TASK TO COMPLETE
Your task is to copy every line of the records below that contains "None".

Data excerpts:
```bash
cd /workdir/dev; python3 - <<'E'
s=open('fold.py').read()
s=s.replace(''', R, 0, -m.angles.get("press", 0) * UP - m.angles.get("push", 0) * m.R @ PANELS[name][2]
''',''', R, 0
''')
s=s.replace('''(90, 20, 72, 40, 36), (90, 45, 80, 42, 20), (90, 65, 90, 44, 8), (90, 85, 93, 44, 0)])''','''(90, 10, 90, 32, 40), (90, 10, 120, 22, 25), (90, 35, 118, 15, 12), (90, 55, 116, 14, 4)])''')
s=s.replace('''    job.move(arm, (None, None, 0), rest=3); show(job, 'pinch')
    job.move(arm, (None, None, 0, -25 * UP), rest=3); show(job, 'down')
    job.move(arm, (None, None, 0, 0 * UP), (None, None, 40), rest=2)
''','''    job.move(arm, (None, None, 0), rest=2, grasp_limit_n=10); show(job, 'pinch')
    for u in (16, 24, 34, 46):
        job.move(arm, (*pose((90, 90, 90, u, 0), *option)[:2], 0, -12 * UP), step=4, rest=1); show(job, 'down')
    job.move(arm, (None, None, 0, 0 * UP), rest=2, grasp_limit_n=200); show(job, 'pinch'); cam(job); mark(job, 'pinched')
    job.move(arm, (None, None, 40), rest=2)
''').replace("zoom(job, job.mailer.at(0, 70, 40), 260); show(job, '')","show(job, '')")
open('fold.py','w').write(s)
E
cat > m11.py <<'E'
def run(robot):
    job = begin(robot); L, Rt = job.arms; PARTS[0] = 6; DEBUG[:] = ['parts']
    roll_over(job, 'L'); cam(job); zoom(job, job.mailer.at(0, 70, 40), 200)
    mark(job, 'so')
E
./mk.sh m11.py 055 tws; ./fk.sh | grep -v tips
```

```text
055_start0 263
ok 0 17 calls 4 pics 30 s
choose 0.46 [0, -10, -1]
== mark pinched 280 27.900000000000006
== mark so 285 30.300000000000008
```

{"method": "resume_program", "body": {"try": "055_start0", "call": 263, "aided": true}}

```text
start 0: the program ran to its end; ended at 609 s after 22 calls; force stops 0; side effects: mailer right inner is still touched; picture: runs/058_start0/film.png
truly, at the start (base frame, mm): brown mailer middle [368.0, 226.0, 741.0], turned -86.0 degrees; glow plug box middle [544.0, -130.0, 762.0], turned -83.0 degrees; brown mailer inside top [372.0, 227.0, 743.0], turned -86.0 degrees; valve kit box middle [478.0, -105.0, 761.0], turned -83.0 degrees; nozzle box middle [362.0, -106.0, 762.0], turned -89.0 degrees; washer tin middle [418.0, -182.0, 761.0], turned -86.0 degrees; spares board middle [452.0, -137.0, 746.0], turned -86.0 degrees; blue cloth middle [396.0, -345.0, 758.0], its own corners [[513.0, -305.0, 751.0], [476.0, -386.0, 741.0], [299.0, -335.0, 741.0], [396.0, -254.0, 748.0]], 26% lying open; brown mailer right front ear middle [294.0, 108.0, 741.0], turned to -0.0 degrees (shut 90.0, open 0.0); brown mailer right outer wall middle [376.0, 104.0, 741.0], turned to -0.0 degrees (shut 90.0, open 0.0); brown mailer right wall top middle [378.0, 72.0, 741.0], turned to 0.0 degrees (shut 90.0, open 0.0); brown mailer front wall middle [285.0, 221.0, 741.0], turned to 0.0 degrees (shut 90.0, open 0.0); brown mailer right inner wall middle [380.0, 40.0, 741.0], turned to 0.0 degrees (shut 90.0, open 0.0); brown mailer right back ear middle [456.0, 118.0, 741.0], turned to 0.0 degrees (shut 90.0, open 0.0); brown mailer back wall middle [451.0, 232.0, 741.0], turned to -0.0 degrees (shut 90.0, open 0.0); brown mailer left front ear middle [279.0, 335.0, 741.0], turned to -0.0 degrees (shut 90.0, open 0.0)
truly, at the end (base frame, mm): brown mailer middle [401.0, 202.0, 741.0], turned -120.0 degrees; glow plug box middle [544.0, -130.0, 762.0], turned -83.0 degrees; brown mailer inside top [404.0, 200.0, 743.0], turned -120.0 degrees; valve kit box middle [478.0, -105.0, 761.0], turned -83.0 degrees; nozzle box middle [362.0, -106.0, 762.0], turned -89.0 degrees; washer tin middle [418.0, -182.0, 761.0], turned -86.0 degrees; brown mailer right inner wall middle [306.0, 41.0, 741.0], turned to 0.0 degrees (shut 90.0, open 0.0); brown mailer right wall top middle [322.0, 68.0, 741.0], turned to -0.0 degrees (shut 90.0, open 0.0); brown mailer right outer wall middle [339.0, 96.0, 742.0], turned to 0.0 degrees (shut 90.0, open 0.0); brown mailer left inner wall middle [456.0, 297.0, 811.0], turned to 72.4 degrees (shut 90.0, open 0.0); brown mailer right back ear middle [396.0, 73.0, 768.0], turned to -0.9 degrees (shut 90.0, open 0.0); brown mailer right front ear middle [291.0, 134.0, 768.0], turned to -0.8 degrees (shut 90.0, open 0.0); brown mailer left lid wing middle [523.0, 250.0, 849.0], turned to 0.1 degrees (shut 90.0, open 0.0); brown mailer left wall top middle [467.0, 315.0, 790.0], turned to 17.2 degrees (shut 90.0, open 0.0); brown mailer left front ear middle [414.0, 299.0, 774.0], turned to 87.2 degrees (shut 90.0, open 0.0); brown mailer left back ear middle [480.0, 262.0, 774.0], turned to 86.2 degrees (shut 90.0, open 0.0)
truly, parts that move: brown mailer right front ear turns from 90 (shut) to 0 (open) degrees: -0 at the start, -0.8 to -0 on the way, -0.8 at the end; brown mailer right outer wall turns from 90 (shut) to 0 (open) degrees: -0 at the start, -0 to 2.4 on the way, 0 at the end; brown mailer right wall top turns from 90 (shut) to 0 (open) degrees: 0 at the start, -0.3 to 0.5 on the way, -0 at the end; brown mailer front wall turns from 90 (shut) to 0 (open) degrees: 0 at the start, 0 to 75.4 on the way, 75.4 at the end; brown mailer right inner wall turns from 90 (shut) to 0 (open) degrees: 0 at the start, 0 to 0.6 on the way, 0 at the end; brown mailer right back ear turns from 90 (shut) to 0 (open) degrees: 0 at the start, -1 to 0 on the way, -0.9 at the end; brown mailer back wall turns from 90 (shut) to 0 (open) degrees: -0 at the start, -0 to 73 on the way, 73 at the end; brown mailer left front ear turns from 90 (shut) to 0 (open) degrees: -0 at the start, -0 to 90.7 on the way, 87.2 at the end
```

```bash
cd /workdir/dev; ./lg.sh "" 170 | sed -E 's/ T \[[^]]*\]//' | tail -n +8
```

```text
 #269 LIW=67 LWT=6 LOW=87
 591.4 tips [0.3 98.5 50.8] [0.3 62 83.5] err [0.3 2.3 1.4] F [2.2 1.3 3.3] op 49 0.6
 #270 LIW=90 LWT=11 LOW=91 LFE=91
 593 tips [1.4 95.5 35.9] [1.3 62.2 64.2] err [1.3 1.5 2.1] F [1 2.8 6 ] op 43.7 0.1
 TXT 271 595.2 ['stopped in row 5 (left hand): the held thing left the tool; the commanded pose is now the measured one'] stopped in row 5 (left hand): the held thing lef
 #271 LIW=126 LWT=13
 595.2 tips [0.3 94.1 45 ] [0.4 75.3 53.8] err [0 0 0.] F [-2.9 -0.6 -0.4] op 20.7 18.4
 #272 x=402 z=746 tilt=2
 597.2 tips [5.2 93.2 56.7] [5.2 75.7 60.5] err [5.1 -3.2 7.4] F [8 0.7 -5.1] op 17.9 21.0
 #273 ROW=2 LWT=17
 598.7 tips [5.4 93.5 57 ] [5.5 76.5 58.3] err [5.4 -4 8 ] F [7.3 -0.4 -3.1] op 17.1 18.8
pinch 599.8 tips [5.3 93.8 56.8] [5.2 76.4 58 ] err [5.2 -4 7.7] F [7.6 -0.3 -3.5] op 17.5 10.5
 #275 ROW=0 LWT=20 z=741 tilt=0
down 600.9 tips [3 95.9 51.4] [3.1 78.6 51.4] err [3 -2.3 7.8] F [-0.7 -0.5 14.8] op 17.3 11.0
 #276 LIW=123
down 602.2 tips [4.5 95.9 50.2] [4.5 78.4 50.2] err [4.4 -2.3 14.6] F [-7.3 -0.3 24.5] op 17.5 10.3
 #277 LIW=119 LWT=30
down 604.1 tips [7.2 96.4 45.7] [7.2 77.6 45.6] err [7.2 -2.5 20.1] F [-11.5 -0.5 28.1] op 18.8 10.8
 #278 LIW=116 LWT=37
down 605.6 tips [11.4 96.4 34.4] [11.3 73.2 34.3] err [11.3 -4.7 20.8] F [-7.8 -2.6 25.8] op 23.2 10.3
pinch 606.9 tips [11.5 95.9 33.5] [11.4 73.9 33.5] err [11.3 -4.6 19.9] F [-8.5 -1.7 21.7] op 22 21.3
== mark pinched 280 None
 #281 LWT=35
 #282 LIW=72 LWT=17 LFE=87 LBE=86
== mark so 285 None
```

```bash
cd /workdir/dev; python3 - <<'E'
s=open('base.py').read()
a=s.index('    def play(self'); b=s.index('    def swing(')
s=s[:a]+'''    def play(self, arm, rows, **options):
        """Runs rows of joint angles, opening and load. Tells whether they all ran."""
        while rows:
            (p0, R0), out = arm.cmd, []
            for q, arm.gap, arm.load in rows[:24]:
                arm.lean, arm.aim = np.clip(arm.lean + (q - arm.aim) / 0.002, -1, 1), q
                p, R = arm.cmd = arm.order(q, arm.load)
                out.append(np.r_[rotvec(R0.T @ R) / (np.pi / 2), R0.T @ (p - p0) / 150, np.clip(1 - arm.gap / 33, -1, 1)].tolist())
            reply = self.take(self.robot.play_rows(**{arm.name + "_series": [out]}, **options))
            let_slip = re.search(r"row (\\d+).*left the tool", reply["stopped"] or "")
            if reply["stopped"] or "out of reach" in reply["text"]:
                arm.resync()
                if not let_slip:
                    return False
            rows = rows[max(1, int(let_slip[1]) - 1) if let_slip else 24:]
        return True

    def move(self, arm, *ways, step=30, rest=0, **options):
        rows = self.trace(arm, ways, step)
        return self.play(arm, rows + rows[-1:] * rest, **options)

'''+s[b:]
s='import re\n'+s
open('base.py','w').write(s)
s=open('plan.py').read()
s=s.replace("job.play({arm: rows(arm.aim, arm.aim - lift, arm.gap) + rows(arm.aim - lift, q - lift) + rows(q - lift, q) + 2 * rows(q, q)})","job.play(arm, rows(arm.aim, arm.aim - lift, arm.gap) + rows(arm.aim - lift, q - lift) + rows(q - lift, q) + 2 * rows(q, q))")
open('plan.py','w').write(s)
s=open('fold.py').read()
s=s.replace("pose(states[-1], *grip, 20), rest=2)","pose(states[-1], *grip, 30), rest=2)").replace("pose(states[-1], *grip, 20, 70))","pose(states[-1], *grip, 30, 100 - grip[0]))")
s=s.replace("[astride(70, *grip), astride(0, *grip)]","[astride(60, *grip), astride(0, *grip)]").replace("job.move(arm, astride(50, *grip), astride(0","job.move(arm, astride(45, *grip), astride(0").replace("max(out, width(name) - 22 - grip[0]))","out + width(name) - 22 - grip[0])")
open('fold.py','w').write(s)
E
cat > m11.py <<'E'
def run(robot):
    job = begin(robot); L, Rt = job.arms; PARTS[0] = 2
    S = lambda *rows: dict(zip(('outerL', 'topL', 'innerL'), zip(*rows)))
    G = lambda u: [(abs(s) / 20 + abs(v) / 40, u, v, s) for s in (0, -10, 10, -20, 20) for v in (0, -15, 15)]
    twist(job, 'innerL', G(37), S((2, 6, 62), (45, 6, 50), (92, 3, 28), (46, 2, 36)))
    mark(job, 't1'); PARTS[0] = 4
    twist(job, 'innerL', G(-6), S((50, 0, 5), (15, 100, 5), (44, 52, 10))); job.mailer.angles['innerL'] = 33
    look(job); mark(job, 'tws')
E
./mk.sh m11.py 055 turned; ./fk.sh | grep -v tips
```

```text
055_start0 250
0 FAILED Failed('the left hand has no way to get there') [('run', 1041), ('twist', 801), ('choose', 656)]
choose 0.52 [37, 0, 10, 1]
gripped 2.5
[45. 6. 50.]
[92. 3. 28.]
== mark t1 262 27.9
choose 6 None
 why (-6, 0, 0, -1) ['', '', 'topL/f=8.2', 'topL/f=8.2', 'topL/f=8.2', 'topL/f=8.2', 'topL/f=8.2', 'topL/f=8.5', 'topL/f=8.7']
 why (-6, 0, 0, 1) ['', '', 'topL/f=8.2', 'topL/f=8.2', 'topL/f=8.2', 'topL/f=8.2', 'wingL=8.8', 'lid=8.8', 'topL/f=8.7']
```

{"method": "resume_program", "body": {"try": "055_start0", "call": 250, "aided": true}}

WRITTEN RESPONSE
s=s.replace('''    job.move(arm, (None, None, 0), rest=3); show(job, 'pinch')
    job.move(arm, (None, None, 0, -25 * UP), rest=3); show(job, 'down')
    job.move(arm, (None, None, 0, 0 * UP), (None, None, 40), rest=2)
''','''    job.move(arm, (None, None, 0), rest=2, grasp_limit_n=10); show(job, 'pinch')
    job.move(arm, (None, None, 0, 0 * UP), rest=2, grasp_limit_n=200); show(job, 'pinch'); cam(job); mark(job, 'pinched')
    job.move(arm, (None, None, 40), rest=2)
== mark pinched 280 None
== mark so 285 None
choose 6 None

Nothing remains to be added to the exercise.